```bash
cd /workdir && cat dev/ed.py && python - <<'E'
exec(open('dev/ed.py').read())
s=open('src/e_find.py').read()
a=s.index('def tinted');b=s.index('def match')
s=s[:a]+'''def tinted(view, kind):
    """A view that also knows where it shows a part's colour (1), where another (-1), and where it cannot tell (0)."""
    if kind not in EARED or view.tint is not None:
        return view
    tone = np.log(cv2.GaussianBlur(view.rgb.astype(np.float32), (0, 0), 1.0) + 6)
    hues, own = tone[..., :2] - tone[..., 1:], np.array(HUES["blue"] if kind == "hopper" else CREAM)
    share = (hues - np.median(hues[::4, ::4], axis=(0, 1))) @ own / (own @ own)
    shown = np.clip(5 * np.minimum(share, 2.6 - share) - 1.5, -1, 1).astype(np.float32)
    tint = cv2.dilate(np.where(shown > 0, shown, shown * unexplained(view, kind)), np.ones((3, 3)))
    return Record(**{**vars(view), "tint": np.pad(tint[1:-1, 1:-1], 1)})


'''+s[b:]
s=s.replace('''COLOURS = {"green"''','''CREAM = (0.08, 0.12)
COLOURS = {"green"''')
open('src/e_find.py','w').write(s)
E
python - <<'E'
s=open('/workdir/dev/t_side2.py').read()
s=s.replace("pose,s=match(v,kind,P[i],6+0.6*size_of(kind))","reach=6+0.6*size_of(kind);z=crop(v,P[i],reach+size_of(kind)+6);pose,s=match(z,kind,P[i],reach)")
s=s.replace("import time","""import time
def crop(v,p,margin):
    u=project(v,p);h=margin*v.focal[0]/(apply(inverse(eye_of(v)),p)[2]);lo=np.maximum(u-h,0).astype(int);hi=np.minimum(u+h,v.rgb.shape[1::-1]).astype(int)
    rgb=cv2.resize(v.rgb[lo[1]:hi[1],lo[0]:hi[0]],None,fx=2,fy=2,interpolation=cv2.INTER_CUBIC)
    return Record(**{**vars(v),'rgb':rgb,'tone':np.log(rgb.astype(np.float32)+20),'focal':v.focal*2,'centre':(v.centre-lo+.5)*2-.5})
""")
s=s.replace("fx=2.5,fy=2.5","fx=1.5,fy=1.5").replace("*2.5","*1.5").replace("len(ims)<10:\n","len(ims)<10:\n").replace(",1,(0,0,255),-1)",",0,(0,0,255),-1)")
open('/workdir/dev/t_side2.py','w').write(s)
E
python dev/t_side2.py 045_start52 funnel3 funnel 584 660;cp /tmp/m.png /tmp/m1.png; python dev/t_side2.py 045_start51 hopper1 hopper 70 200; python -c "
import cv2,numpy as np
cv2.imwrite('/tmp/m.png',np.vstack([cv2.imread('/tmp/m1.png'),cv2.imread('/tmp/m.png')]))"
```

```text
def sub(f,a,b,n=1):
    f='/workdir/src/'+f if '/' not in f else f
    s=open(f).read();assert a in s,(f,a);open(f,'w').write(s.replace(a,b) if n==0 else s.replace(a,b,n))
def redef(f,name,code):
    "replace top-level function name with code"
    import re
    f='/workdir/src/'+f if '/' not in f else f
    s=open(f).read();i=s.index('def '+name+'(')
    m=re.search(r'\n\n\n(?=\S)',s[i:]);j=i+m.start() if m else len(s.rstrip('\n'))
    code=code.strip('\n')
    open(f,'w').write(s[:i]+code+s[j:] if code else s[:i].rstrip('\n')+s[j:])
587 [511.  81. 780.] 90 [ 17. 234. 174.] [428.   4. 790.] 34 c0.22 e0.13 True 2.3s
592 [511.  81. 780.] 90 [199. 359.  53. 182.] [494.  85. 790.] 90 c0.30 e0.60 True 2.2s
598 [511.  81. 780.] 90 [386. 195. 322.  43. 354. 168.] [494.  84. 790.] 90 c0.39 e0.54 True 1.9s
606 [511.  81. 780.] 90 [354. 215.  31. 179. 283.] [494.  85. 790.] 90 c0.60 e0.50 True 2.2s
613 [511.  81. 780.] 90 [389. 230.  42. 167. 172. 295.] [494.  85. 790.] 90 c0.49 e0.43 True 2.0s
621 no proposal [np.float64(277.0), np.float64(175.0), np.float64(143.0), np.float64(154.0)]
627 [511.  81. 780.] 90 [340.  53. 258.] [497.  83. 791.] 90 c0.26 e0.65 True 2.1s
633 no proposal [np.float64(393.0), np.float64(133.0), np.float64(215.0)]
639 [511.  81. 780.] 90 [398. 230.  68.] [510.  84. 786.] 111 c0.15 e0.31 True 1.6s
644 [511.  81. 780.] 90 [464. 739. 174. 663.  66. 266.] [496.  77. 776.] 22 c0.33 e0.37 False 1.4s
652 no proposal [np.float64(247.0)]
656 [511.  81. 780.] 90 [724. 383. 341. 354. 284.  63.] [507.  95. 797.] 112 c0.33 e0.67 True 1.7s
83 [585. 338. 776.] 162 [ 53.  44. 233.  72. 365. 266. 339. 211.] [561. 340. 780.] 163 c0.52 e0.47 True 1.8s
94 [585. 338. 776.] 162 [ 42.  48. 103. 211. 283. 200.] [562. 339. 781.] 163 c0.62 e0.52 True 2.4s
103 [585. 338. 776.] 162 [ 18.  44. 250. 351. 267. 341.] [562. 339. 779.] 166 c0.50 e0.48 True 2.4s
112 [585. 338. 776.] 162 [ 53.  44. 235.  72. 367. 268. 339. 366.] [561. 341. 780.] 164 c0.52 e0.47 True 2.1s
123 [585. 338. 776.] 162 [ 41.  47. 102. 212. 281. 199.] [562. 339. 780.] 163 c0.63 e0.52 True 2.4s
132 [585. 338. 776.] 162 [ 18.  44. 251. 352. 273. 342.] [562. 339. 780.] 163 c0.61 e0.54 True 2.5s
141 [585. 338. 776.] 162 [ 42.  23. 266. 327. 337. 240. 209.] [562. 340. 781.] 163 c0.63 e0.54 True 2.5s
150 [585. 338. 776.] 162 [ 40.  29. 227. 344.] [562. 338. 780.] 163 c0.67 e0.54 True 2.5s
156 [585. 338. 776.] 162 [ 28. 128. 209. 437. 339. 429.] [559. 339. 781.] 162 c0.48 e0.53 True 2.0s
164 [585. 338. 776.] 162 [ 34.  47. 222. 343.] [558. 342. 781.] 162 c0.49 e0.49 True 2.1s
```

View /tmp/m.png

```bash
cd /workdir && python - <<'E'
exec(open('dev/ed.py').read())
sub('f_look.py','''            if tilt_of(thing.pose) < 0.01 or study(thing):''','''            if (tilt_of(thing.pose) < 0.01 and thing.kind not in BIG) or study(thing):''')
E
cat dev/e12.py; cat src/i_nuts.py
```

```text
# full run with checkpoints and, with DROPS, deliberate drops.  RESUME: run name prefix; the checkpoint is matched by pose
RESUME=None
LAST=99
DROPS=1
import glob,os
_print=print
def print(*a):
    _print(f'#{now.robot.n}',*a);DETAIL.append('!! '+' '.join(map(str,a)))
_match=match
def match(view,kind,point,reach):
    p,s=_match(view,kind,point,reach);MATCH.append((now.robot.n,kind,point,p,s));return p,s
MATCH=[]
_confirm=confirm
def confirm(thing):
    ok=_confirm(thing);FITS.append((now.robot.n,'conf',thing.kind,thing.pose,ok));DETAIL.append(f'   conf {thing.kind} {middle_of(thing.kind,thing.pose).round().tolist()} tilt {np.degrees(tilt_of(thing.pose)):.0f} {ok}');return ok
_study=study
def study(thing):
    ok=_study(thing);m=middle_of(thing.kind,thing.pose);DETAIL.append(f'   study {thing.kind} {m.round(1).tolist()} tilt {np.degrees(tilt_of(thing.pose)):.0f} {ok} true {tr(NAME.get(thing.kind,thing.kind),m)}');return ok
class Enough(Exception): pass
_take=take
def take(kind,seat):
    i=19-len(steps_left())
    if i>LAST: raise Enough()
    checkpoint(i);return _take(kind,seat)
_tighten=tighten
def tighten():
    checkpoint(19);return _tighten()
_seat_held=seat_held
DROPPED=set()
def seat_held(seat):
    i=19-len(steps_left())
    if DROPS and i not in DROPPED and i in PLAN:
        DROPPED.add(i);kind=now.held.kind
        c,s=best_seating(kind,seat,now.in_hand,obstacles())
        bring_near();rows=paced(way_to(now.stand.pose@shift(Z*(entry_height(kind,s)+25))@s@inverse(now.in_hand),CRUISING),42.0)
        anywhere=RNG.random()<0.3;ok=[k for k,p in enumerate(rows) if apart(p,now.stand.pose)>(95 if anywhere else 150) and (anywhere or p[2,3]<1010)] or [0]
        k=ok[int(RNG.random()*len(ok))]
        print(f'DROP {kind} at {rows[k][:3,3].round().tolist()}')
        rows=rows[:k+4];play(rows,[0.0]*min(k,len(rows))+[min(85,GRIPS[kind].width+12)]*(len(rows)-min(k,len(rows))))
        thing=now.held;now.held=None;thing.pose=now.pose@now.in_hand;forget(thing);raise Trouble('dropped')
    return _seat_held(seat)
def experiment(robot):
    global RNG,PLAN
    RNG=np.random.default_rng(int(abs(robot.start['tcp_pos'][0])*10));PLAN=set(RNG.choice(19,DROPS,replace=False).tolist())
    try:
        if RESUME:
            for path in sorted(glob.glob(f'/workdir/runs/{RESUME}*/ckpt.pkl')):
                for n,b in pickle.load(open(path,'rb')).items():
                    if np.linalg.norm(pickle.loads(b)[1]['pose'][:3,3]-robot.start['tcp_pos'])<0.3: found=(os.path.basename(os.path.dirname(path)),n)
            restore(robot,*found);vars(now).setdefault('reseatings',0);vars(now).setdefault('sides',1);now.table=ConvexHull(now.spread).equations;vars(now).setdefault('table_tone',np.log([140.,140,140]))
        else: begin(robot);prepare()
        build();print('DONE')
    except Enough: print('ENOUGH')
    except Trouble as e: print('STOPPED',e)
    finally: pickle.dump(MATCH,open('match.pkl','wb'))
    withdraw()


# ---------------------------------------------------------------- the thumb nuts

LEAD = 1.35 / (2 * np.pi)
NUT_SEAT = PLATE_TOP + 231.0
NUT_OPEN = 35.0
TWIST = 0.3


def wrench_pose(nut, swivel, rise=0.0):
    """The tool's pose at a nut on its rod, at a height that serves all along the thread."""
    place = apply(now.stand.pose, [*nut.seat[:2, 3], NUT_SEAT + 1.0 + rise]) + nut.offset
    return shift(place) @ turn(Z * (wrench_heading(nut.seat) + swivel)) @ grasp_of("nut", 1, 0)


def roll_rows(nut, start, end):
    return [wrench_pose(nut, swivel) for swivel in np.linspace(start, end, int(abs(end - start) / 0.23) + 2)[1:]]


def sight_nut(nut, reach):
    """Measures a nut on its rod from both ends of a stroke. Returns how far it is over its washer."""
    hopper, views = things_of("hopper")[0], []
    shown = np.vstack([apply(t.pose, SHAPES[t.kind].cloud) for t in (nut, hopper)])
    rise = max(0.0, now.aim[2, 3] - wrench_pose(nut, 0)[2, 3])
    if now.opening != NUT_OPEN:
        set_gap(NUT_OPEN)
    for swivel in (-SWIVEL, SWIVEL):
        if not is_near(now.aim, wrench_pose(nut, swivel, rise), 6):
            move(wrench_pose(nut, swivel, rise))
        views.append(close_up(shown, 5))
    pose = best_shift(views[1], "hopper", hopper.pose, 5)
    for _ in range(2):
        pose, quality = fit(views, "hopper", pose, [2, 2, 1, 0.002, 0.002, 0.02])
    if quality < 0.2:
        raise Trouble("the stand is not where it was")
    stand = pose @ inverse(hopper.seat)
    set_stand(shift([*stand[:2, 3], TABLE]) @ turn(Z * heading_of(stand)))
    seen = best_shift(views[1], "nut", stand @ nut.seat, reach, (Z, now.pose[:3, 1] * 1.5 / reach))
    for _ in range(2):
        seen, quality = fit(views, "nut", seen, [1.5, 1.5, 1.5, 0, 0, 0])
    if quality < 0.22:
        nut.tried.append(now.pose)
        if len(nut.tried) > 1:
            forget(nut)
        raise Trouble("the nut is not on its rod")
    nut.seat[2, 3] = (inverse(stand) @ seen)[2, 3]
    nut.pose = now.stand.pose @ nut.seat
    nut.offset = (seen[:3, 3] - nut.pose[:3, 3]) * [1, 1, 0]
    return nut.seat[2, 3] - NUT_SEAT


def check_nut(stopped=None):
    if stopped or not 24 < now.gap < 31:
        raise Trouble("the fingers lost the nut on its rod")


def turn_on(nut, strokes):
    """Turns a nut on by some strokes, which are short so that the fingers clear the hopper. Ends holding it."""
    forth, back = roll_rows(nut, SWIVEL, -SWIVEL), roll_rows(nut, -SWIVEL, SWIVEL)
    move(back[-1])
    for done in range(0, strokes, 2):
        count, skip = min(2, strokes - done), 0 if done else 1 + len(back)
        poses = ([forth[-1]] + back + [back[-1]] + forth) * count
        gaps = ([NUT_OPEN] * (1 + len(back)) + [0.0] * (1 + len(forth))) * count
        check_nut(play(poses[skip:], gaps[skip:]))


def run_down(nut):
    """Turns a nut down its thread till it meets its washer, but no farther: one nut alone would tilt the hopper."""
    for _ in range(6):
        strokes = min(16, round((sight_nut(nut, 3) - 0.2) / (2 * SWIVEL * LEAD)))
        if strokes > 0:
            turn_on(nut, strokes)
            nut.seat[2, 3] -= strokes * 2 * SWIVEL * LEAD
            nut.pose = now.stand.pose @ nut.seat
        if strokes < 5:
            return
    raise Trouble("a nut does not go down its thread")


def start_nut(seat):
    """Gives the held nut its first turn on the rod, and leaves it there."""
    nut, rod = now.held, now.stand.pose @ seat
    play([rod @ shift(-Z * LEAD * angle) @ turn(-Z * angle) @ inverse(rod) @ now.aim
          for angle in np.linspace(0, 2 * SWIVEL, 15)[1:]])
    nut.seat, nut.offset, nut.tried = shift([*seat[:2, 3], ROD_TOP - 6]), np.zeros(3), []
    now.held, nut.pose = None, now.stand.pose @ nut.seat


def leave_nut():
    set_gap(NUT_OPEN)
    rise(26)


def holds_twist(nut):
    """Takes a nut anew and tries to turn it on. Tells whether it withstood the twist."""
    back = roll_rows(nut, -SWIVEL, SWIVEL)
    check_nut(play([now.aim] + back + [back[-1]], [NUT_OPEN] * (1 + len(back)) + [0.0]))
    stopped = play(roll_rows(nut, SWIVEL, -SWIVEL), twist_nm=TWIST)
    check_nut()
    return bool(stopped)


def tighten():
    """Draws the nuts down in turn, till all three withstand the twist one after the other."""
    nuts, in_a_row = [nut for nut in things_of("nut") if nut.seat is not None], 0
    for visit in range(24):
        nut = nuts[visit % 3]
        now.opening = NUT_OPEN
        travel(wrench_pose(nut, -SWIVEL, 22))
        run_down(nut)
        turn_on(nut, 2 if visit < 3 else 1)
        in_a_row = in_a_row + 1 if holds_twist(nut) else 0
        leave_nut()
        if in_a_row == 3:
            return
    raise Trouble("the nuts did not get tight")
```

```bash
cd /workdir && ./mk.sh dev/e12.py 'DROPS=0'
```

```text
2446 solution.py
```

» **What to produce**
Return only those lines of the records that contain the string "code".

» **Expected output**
def redef(f,name,code):
    "replace top-level function name with code"
    code=code.strip('\n')
    open(f,'w').write(s[:i]+code+s[j:] if code else s[:i].rstrip('\n')+s[j:])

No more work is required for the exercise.